I read, I think, some time ago that the "weight" of photons from the Sun hitting an area the size of a football field at noon on a sunny day would be about the "weight" of a dime?

Would appreciate it someone could flesh that out, verify if correct or false?


3 Answers 3


Photons are massless so their weight is 0. However, photons do have momentum so they can exert force. This force is due to their momentum and would occur even in the absence of gravity, so it is not a weight.

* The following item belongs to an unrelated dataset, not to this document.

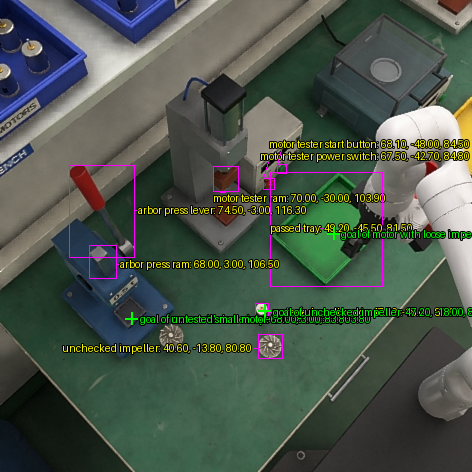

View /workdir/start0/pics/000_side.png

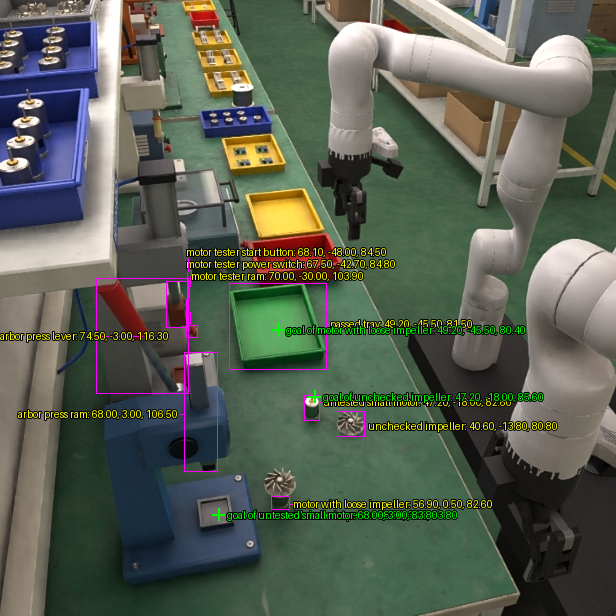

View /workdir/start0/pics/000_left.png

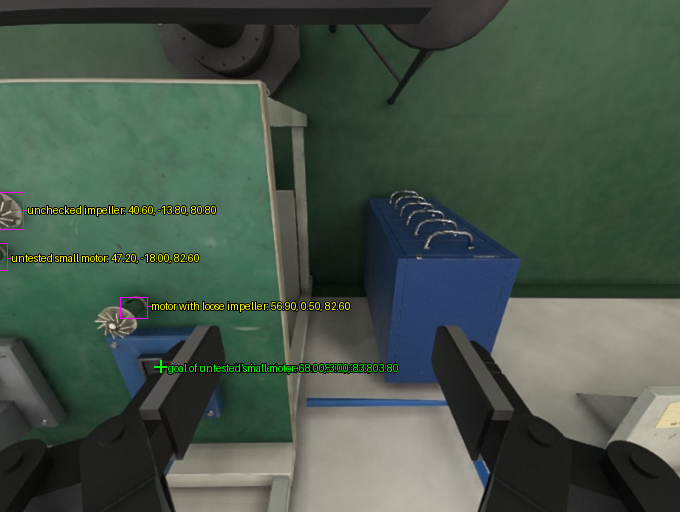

The solar irradiance during peak hours is approximately $1000 \mathrm{ \ W \ m^{-2}}$ and the size of a football field is about $7200 \mathrm{ \ m^2}$ for a total radiant power of $7.2 \mathrm{ \ MW}$. Since $p=E/c$ and $F=\frac{dp}{dt}$ we get that the force from this energy is $(7.2 \mathrm{\ MW})/c = 0.024 \mathrm{\ N}$.

In comparison, a dime has a mass of $2.268 \mathrm{\ g}$ which on the earth turns into a gravitational force, or weight, of $0.022 \mathrm{\ N}$.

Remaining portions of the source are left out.